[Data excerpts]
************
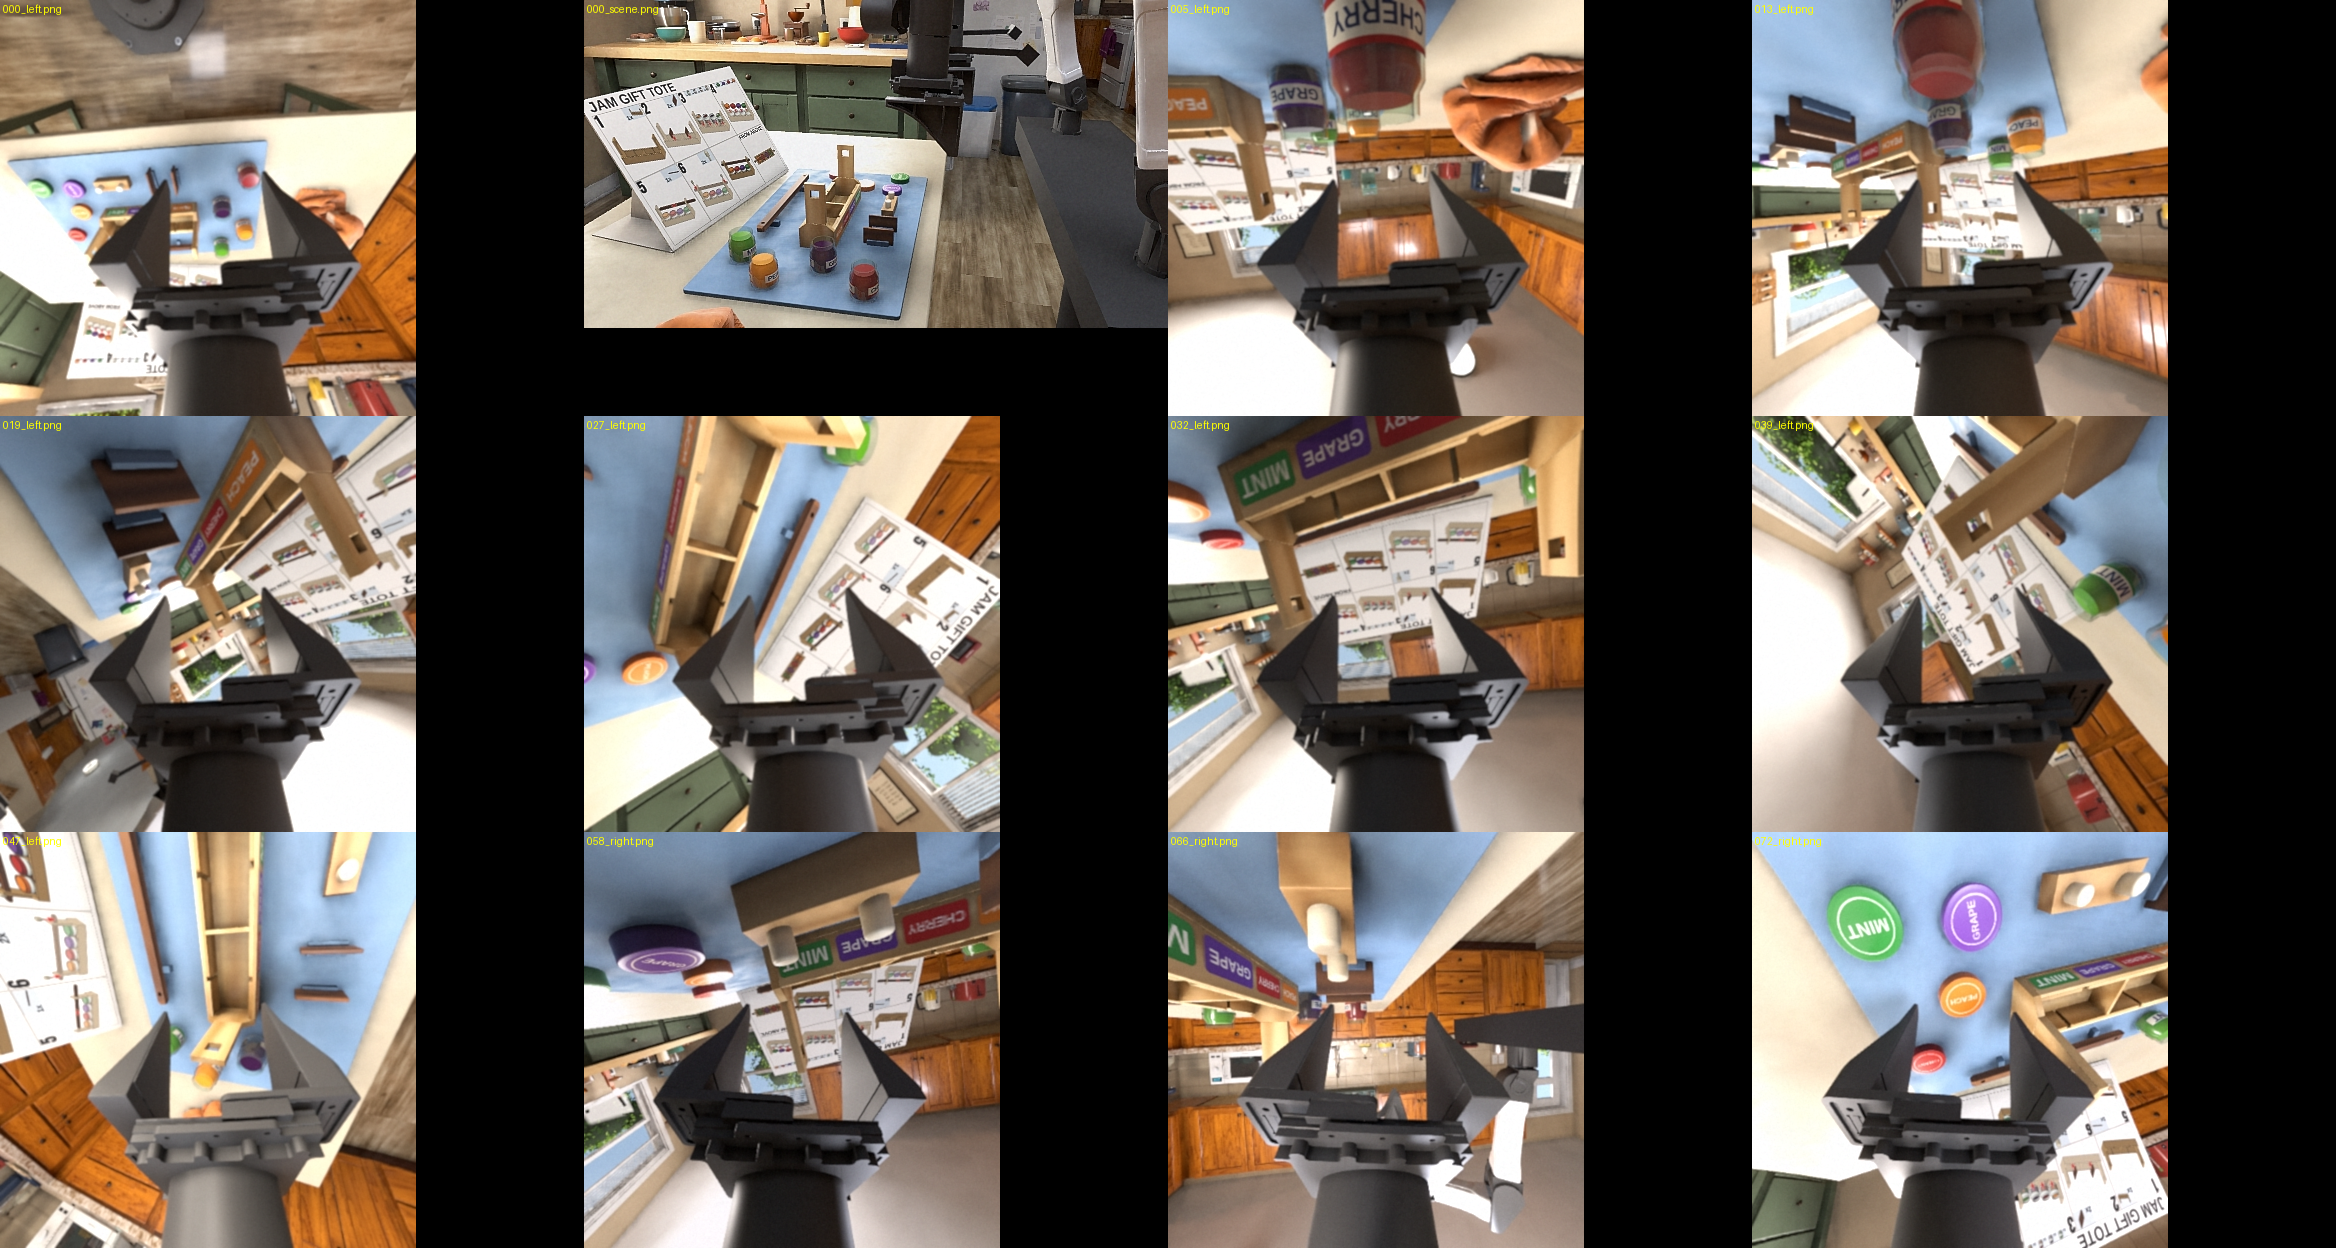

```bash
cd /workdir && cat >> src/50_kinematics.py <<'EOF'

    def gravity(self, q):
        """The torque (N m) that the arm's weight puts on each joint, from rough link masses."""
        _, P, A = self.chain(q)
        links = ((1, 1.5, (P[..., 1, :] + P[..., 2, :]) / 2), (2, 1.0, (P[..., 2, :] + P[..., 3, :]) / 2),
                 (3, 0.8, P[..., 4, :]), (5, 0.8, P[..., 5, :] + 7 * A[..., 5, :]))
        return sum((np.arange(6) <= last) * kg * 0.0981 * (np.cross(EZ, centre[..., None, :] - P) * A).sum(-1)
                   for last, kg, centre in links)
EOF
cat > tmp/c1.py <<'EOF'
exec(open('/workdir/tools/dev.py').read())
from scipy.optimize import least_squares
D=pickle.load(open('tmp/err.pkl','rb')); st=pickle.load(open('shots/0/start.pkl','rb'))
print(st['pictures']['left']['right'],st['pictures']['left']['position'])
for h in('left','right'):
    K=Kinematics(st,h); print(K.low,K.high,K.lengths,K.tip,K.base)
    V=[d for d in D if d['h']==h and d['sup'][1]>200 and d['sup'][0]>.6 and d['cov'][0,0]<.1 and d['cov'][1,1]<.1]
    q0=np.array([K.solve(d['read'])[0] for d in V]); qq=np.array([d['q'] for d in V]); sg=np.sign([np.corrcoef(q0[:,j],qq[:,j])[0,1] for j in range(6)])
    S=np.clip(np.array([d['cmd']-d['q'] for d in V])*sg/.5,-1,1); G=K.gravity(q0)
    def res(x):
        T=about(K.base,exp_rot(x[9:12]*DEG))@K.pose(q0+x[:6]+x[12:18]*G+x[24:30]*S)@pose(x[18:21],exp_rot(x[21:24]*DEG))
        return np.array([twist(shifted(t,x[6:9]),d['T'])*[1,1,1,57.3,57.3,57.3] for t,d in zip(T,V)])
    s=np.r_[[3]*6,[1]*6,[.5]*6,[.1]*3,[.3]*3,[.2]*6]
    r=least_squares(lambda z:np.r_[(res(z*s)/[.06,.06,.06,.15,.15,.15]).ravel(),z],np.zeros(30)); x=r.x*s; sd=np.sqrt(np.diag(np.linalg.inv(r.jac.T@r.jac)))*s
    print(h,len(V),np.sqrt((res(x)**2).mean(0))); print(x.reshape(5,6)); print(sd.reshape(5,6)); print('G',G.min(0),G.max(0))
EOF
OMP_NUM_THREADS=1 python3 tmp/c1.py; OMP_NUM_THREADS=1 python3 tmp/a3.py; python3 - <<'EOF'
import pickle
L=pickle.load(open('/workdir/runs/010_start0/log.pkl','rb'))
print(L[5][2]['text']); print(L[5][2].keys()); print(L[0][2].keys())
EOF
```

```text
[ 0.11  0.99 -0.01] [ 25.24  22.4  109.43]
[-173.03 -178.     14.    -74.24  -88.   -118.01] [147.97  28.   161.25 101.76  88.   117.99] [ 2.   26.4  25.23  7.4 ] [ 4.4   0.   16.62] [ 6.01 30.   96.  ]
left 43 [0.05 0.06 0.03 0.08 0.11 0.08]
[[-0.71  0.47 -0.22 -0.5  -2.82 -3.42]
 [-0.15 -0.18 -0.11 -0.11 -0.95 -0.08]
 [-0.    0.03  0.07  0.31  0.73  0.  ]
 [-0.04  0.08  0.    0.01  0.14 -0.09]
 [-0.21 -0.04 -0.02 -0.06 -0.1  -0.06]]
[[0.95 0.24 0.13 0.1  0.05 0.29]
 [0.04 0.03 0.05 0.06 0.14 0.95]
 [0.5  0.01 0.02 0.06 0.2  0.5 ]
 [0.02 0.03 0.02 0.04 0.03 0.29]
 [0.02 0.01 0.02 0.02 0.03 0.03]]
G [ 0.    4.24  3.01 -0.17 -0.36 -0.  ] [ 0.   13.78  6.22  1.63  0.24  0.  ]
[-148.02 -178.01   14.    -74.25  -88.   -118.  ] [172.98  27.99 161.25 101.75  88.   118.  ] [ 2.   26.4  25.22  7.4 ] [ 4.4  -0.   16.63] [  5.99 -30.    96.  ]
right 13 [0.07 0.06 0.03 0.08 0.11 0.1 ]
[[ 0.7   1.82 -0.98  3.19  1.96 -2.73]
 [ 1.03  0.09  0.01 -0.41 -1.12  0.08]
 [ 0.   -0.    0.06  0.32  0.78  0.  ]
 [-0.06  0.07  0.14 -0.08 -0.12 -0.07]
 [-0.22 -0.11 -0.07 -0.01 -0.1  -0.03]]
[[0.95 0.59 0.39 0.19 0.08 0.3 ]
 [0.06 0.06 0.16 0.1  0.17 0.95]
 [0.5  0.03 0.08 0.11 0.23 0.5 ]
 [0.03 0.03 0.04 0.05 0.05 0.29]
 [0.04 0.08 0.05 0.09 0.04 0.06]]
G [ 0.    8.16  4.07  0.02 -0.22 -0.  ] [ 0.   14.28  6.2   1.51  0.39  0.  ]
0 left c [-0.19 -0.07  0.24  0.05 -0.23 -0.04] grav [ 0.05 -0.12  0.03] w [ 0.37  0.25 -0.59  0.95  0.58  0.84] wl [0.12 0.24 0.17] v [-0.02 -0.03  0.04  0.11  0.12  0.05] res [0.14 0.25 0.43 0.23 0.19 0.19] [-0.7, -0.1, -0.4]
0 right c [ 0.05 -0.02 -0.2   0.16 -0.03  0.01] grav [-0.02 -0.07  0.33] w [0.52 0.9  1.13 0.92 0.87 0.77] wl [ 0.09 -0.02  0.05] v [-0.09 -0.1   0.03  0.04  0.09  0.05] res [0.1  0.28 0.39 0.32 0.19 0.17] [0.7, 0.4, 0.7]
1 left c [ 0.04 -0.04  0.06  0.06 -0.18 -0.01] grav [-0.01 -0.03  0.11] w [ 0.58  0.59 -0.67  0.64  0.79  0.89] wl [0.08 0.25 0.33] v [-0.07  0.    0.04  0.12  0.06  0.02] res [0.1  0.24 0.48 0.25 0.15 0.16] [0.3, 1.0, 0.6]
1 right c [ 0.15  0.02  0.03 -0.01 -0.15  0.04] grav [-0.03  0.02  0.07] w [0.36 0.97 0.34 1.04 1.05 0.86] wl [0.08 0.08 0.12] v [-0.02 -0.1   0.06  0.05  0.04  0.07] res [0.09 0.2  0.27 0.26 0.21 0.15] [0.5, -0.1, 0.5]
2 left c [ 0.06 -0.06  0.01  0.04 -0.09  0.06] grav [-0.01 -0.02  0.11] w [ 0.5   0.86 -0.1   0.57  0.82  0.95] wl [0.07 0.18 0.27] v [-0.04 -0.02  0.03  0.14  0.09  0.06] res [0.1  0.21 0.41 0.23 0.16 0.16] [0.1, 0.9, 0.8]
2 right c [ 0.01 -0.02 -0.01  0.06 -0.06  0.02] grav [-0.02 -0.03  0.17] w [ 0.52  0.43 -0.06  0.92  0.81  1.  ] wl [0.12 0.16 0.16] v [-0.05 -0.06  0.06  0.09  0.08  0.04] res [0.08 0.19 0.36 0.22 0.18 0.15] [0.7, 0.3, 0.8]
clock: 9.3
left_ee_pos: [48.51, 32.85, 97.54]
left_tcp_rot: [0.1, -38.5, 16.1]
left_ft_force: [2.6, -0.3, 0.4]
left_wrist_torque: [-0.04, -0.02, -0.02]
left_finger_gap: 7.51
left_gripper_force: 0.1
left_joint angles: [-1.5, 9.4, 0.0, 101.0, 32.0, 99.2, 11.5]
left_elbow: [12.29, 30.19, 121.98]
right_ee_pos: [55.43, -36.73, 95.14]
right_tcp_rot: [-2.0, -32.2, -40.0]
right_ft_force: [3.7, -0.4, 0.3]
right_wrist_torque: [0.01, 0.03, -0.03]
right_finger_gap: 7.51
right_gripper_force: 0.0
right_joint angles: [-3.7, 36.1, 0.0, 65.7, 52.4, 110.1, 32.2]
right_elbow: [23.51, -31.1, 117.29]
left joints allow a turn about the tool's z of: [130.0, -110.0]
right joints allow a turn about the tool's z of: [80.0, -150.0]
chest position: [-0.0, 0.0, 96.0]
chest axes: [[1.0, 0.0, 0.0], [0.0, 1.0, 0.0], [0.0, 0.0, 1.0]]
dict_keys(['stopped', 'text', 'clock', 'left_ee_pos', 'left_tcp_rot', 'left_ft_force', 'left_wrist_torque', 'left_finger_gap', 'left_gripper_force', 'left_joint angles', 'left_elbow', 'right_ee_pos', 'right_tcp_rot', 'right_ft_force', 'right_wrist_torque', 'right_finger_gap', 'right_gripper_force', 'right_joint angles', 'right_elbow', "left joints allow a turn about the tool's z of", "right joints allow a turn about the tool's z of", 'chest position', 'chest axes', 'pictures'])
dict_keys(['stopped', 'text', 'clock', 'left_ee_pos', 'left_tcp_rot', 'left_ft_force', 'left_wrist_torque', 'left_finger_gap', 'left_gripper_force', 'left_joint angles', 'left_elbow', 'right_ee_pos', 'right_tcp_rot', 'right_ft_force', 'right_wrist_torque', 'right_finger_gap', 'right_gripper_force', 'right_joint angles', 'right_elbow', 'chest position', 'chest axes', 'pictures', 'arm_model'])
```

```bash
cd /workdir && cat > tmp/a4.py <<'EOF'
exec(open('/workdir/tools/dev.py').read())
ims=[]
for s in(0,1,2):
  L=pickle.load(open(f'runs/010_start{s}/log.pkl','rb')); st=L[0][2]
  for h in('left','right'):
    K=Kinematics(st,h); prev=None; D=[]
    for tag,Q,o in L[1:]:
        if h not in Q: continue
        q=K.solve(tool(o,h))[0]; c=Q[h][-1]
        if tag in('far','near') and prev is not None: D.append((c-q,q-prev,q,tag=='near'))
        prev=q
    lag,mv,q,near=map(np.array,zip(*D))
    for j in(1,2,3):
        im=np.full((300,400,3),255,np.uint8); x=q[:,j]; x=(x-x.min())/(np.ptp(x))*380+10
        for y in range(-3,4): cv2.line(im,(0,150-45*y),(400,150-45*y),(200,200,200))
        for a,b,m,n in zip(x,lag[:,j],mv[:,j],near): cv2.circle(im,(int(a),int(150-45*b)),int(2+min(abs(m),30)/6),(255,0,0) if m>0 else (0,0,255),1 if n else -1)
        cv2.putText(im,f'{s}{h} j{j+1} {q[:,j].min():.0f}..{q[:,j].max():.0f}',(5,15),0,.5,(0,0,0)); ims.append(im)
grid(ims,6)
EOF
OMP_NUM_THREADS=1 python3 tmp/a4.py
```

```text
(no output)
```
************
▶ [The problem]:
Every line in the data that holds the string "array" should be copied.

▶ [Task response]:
    q0=np.array([K.solve(d['read'])[0] for d in V]); qq=np.array([d['q'] for d in V]); sg=np.sign([np.corrcoef(q0[:,j],qq[:,j])[0,1] for j in range(6)])
    S=np.clip(np.array([d['cmd']-d['q'] for d in V])*sg/.5,-1,1); G=K.gravity(q0)
        return np.array([twist(shifted(t,x[6:9]),d['T'])*[1,1,1,57.3,57.3,57.3] for t,d in zip(T,V)])
    lag,mv,q,near=map(np.array,zip(*D))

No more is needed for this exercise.